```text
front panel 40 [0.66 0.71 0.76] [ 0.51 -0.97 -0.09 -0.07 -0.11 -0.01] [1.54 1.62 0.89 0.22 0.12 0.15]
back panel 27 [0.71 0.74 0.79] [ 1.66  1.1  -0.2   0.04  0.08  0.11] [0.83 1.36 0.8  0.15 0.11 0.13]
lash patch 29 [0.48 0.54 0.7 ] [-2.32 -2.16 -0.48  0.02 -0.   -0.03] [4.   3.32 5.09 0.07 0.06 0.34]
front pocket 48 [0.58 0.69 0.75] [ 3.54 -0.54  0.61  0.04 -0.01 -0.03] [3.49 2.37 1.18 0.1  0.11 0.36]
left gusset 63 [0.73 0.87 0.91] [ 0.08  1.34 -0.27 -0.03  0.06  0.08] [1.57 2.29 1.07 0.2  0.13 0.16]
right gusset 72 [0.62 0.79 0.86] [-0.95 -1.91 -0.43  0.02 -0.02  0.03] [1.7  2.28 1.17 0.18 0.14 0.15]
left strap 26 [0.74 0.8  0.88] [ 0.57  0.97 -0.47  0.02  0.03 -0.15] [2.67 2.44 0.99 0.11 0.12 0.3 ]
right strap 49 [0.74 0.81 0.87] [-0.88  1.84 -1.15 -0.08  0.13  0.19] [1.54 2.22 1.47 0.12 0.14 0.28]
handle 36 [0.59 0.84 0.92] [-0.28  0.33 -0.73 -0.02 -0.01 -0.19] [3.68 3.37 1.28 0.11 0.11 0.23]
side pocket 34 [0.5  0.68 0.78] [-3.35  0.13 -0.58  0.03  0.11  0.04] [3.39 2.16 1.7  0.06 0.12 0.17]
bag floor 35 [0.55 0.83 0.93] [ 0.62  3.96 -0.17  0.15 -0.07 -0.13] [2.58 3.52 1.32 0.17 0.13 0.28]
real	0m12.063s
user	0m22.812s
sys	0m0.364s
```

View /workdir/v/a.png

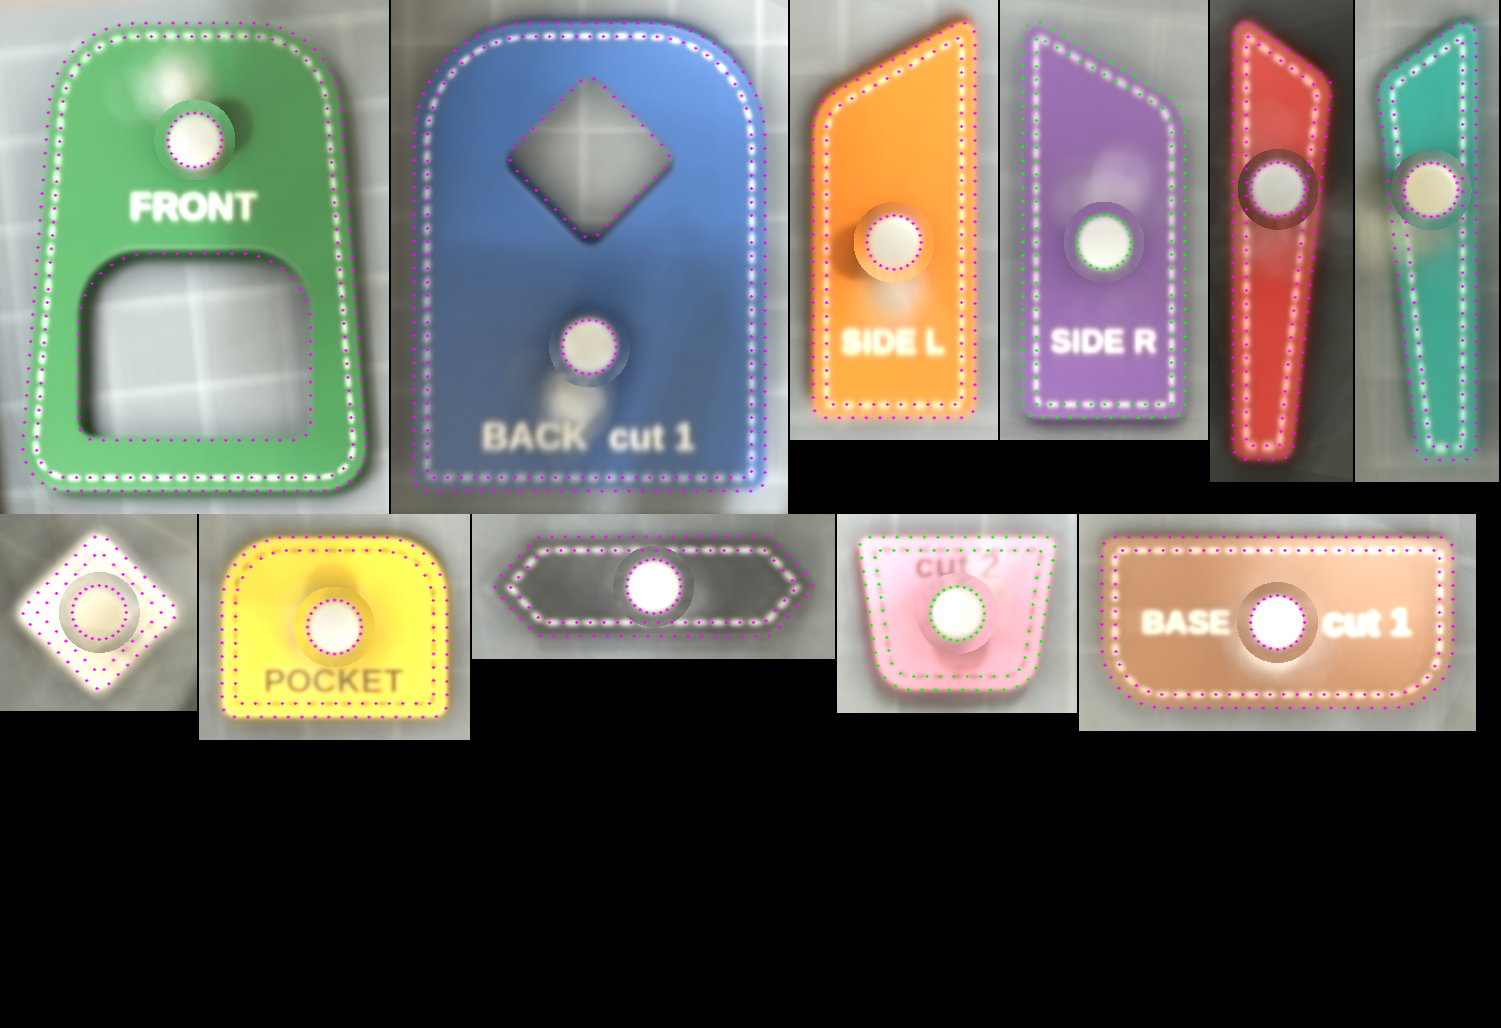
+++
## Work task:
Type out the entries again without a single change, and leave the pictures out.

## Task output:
```text
front panel 40 [0.66 0.71 0.76] [ 0.51 -0.97 -0.09 -0.07 -0.11 -0.01] [1.54 1.62 0.89 0.22 0.12 0.15]
back panel 27 [0.71 0.74 0.79] [ 1.66  1.1  -0.2   0.04  0.08  0.11] [0.83 1.36 0.8  0.15 0.11 0.13]
lash patch 29 [0.48 0.54 0.7 ] [-2.32 -2.16 -0.48  0.02 -0.   -0.03] [4.   3.32 5.09 0.07 0.06 0.34]
front pocket 48 [0.58 0.69 0.75] [ 3.54 -0.54  0.61  0.04 -0.01 -0.03] [3.49 2.37 1.18 0.1  0.11 0.36]
left gusset 63 [0.73 0.87 0.91] [ 0.08  1.34 -0.27 -0.03  0.06  0.08] [1.57 2.29 1.07 0.2  0.13 0.16]
right gusset 72 [0.62 0.79 0.86] [-0.95 -1.91 -0.43  0.02 -0.02  0.03] [1.7  2.28 1.17 0.18 0.14 0.15]
left strap 26 [0.74 0.8  0.88] [ 0.57  0.97 -0.47  0.02  0.03 -0.15] [2.67 2.44 0.99 0.11 0.12 0.3 ]
right strap 49 [0.74 0.81 0.87] [-0.88  1.84 -1.15 -0.08  0.13  0.19] [1.54 2.22 1.47 0.12 0.14 0.28]
handle 36 [0.59 0.84 0.92] [-0.28  0.33 -0.73 -0.02 -0.01 -0.19] [3.68 3.37 1.28 0.11 0.11 0.23]
side pocket 34 [0.5  0.68 0.78] [-3.35  0.13 -0.58  0.03  0.11  0.04] [3.39 2.16 1.7  0.06 0.12 0.17]
bag floor 35 [0.55 0.83 0.93] [ 0.62  3.96 -0.17  0.15 -0.07 -0.13] [2.58 3.52 1.32 0.17 0.13 0.28]
real	0m12.063s
user	0m22.812s
sys	0m0.364s
```

View /workdir/v/a.png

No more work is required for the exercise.